His piano album The Young Person’s Guide to Composition: 126 Variations on ‘Twinkle, Twinkle Little Star’ was published in Japan in 2010 and China in 2011 where it has already reached its second print run.

His work, mostly for orchestra, is frequently performed in Australia and internationally. He currently teaches Composition at the University of Melbourne.

Julian Yu's piece, Classical Stories, was premiered in PLEXUS: Spotlight on 24 November 2014 at the Salon, Melbourne Recital Centre.

Classical Stories (2014)

This is a collection of humorous pieces which incorporate classical material in a variety of ways, including quotation, collage, parody and pastiche ....

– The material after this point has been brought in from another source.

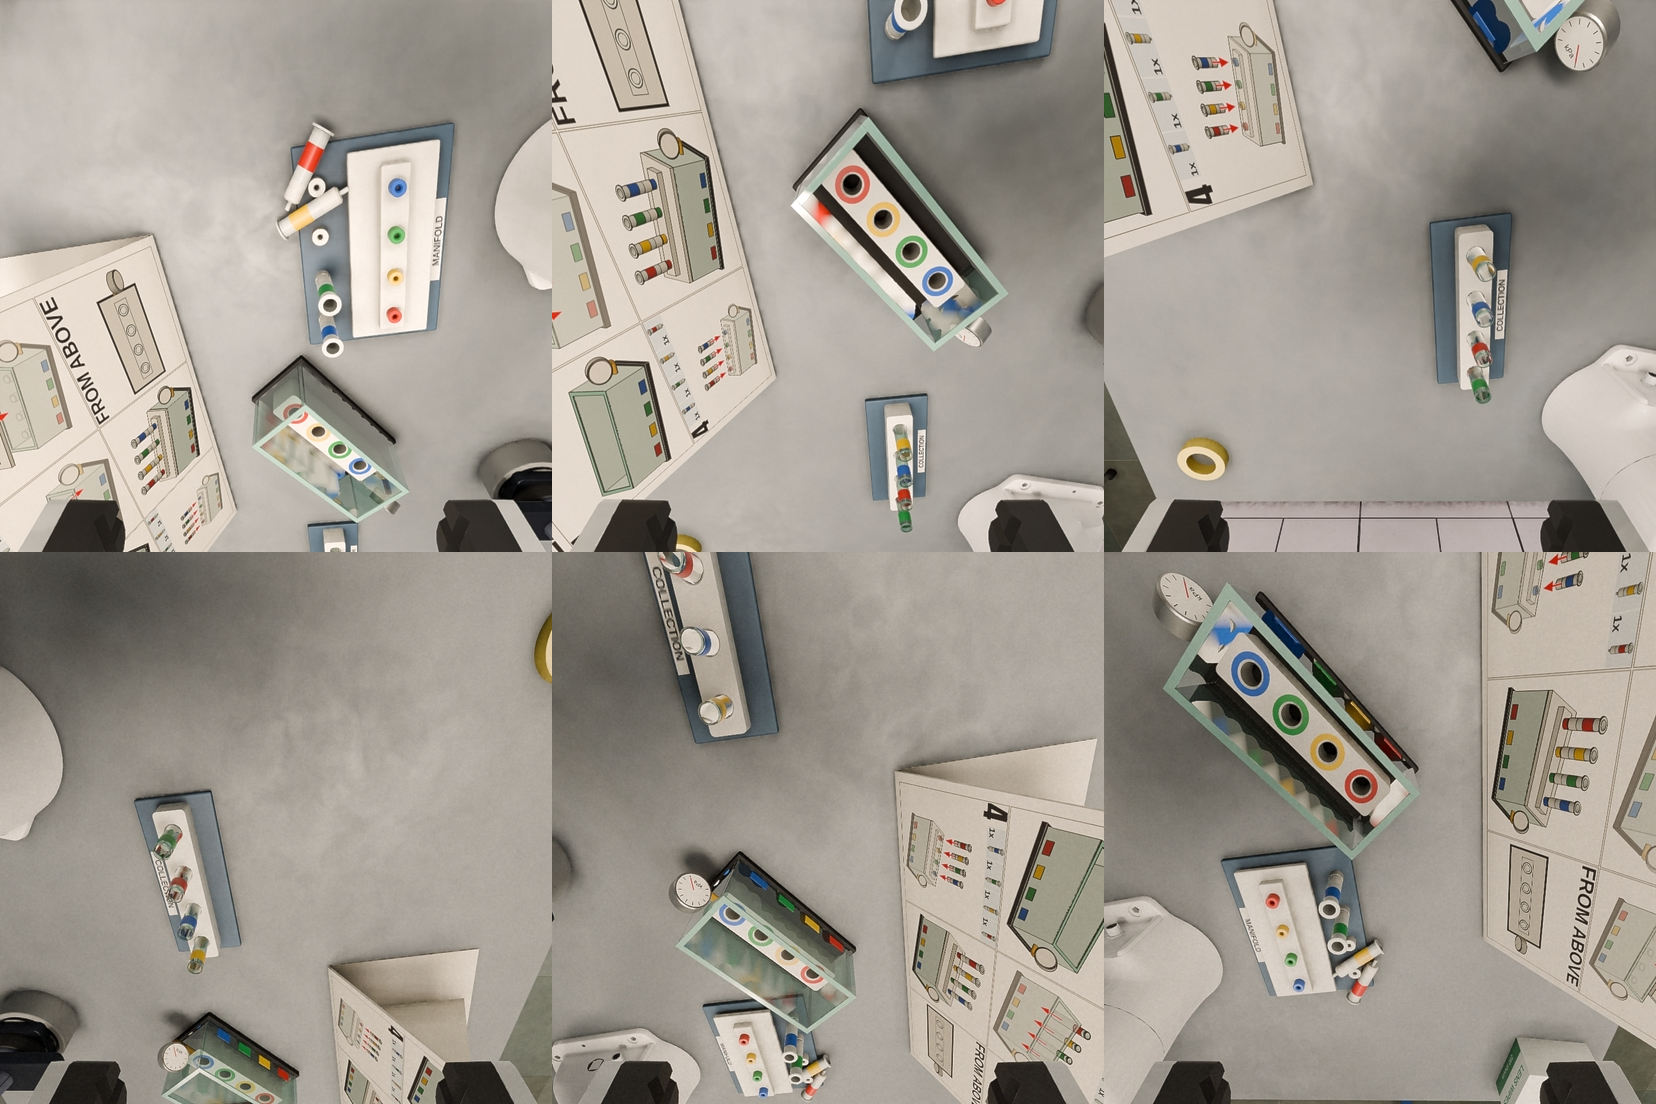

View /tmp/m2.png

It includes eight short movements:

    I.    Two Swans Under Two Moons - The swans of Tchaikovsky and Saint-Saëns bask in the moonlight of Beethoven and Debussy.

    II.    Compound Tragedy - What could be more tragic than a meeting between Tristan, Isolde, Romeo, Juliet and the Butterfly Lovers?

    III.    A Phonecall to Mozart - Nokia’s ringtone interrupts Mozart while he is trying to compose his Piano Sonata in A Major.

    IV.     What for Elise? - The familiar wrapping paper contains unexpected presents from far and wide...

    V.     J.S. the Great - Bach’s own melodies woven together in Bach’s own way. No extra notes are added.

    VI.     To Comrade Shostakovich - An appreciation of his lighter side. The theme comes from a children’s song from his cantata Song of the Forest.

    VII.    Caterpoint - Prokofiev’s cat from Peter and the Wolf dances to a counter melody.

    VIII.     Brahmsody - A rhapsodic treatment of Brahms’ Symphony No. 1 in C minor brings this collection a vigorous conclusion.